For emergency care: New York’s law protects patients from balance billing for emergency services regardless of network status. The insurer pays the provider directly based on an approved rate; the patient owes only their in-network cost-sharing.

For non-emergency care: If you receive non-emergency care at an in-network facility and an out-of-network provider participates (e.g., an anesthesiologist), you cannot be balance-billed unless you signed an informed consent waiver in advance and had a genuine choice of an in-network alternative.

Independent Dispute Resolution: New York’s Department of Financial Services maintains an IDR program for disputed out-of-network bills, which uses the 80th percentile of charges or a negotiated rate as the benchmark (the methodology has evolved post-federal NSA).

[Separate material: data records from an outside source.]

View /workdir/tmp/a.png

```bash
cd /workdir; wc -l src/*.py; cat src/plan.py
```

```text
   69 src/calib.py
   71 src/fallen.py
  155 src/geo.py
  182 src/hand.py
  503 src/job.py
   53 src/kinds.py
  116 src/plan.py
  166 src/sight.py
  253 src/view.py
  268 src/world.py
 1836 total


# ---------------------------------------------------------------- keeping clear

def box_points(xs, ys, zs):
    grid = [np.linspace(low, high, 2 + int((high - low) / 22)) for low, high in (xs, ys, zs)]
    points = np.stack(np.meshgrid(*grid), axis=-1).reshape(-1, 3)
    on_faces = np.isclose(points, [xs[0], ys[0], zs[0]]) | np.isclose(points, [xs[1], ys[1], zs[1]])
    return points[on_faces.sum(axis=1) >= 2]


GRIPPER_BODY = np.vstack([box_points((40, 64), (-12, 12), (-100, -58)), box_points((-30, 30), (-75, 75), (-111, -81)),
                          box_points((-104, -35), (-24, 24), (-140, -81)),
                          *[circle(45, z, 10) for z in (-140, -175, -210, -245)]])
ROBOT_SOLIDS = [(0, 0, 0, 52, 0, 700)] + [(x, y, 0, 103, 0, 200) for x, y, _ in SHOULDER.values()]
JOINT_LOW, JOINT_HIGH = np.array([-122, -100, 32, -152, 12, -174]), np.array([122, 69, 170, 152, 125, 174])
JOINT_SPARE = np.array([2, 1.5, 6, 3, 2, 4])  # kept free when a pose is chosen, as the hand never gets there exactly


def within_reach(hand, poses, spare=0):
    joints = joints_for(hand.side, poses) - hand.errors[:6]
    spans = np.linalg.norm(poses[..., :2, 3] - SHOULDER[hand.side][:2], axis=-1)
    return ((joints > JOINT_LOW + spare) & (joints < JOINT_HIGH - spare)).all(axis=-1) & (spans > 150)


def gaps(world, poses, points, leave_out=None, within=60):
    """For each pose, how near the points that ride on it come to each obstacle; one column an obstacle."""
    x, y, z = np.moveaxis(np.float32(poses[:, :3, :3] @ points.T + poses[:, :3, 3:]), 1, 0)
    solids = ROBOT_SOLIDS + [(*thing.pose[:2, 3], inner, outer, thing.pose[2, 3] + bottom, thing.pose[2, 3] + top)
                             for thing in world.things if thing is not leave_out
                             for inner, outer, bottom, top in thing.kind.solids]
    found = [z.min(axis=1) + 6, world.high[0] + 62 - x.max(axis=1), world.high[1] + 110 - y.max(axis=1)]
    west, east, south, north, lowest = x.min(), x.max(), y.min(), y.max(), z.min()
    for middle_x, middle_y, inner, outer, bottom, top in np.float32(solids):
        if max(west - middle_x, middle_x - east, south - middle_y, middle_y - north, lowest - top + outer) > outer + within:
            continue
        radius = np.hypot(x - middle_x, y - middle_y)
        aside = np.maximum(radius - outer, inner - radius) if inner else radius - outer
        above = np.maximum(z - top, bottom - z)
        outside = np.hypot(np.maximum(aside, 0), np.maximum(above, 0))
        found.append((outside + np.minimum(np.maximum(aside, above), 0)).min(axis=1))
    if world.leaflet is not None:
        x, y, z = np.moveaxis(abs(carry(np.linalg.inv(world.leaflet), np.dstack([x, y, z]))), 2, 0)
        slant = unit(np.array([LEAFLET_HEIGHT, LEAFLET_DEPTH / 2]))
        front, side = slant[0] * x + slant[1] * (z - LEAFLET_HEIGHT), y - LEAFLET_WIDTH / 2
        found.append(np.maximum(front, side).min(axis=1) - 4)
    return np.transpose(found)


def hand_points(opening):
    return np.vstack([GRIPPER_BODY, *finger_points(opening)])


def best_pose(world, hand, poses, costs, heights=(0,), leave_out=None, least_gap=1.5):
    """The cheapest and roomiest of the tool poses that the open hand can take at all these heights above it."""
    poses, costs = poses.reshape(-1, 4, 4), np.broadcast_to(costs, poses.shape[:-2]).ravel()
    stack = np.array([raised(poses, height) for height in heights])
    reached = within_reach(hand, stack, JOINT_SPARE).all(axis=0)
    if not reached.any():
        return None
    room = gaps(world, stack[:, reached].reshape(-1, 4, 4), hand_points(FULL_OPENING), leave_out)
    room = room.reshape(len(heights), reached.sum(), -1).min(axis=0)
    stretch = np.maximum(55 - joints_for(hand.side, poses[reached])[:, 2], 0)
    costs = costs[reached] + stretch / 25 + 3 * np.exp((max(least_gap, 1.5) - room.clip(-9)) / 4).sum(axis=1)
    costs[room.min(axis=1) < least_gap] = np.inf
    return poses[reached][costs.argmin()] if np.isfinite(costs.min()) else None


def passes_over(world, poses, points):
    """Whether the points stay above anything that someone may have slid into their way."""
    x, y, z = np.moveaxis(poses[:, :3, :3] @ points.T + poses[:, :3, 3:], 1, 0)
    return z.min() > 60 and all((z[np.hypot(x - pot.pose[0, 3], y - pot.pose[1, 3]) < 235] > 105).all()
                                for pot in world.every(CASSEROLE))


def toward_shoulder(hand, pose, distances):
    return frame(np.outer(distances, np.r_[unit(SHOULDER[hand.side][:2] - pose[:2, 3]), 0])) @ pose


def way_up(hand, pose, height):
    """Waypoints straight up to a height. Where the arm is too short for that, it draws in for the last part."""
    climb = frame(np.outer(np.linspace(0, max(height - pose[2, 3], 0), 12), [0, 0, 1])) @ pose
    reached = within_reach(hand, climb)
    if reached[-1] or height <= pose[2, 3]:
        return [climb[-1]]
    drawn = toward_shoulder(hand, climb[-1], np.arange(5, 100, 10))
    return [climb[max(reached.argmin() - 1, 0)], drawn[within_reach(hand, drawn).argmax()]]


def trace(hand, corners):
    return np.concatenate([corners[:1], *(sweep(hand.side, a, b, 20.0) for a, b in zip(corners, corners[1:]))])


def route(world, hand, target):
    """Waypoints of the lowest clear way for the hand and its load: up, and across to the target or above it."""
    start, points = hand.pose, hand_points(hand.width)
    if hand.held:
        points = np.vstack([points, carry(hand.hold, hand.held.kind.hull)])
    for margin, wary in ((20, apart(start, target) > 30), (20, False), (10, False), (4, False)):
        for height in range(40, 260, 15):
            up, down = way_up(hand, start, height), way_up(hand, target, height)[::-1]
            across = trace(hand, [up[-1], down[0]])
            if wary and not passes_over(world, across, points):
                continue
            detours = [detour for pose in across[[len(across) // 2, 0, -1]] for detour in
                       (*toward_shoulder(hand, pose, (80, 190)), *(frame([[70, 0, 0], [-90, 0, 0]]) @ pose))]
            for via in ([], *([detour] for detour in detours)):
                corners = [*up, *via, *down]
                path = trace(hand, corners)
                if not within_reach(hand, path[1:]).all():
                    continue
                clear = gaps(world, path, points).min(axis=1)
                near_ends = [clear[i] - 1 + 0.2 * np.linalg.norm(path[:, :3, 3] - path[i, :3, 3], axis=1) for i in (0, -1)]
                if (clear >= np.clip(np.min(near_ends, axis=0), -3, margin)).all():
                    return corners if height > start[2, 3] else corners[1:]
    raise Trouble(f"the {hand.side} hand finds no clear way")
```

The Patient Protection Unit at DFS (1-800-342-3736) accepts complaints and can intervene directly with insurers and providers. New York also has a Hospital Financial Assistance Program administered through the Department of Health that supplements individual hospital charity care policies.

FAQ

Q: How long does a New York insurer have to process a claim? A: New York law requires insurers to pay clean claims within 45 days for paper claims and 30 days for electronic claims. Interest penalties apply for late payment.

Q: Does New York have a law about medical debt and credit reporting? A: New York has not enacted a state law specifically prohibiting medical debt on credit reports, but New York’s attorney general has been active in this space and may pursue enforcement actions. Federal changes have reduced medical debt reporting significantly.

Q: Can I get help with my New York State of Health (marketplace) plan billing issue? A: Yes. Contact the New York State of Health Helpline at 1-855-355-5777 or your insurer’s member services line. DFS also handles complaints about marketplace plans.

Q: What if my provider in New York says I owe a balance for emergency care? A: Under both New York’s surprise billing law and the federal No Surprises Act, you generally cannot be balance billed for emergency care above your in-network cost-sharing. Contact DFS and file a complaint if a provider pursues such a balance.

Q: Are Medicaid and Child Health Plus billing disputes handled differently? A: Yes. Medicaid and Child Health Plus (CHP) billing disputes go through the New York State Department of Health and the Medicaid managed care plans. Contact the Medicaid Helpline at 1-800-541-2831.